Le passage du STYX
Qu’est ce qui peut bien pousser un enseignant spirituel de renommée internationale, respecté et aimé, à s’enfuir comme un voleur de son monastère, sans en toucher mots à qui que ce soit, pour entamer un voyage en solitaire qui va durer quatre ans ? Rencontre avec un moine hors du commun.
Le 11 juin 2011, à Bodh Gaya, nord-est de l’Inde. « Il était un peu plus de dix heures et je venais de finir ma lettre. Personne ne savait encore rien. Une fois à l’extérieur, après avoir échappé à la vigilance du gardien, je franchis au pas de course les cent mètres qui me séparent de la porte principale. Je balance mon sac par-dessus… défait le cadenas, pousse la porte et me faufile à l’extérieur. De l’autre côté de la grille derrière moi se trouvait Tergar, un monastère bouddhiste tibétain…. dont j’étais le prestigieux abbé de trente six ans » . Voici le témoignage d’un moine errant, Yongey Mingyour Rinpotché et d’une traversée dont l’enseignement sur la mort peut nous ouvrir à la vie : un profond message spirituel pour notre monde.
Le déclic !
Si l’aura, pour la plupart d’entre nous, reste du domaine de l’intangible, ou une notion galvaudée, la présence lumineuse de Yongey Mingyour Rinpotché en révèle tout le sens.

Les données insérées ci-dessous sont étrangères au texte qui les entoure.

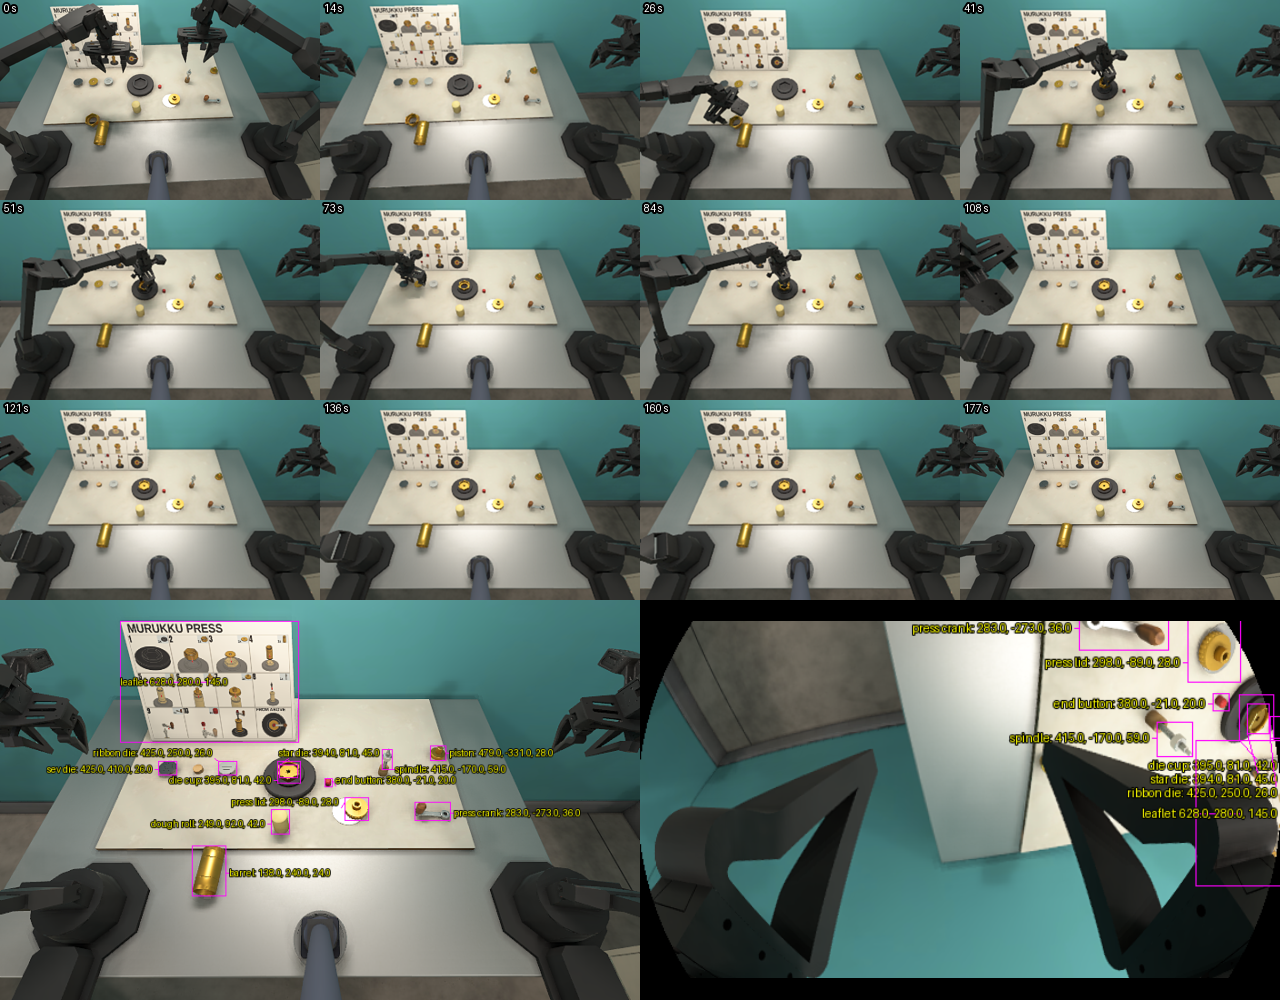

Il rayonne littéralement de cette énergie singulière et peu commune de ceux qui se sont assis sur les rives du fleuve de la mort, ont traversé le Bardo, ou état intermédiaire dans la tradition tibétaine, et en sont revenus profondément transformés, empreints de sagesse. Ce « voyage », il en rêvait depuis toujours. « Mon désir d’errance a pris racine dans l’enfance, il a été inspiré par la vie de Milarépa, yogi et grand maître tibétain » , se souvient le moine. Il précise qu’il est né dans l’Himalaya, où les températures peuvent être extrêmes. Le soir, la famille se réunissait autour du feu, pour manger une soupe et écouter des histoires, celles des grands maîtres, que narrait sa mère. Il confie avoir toujours rêvé de s’engager dans une retraite errante, mais la tradition préconise de suivre les enseignements dans un monastère, en lieu sûr, pour commencer.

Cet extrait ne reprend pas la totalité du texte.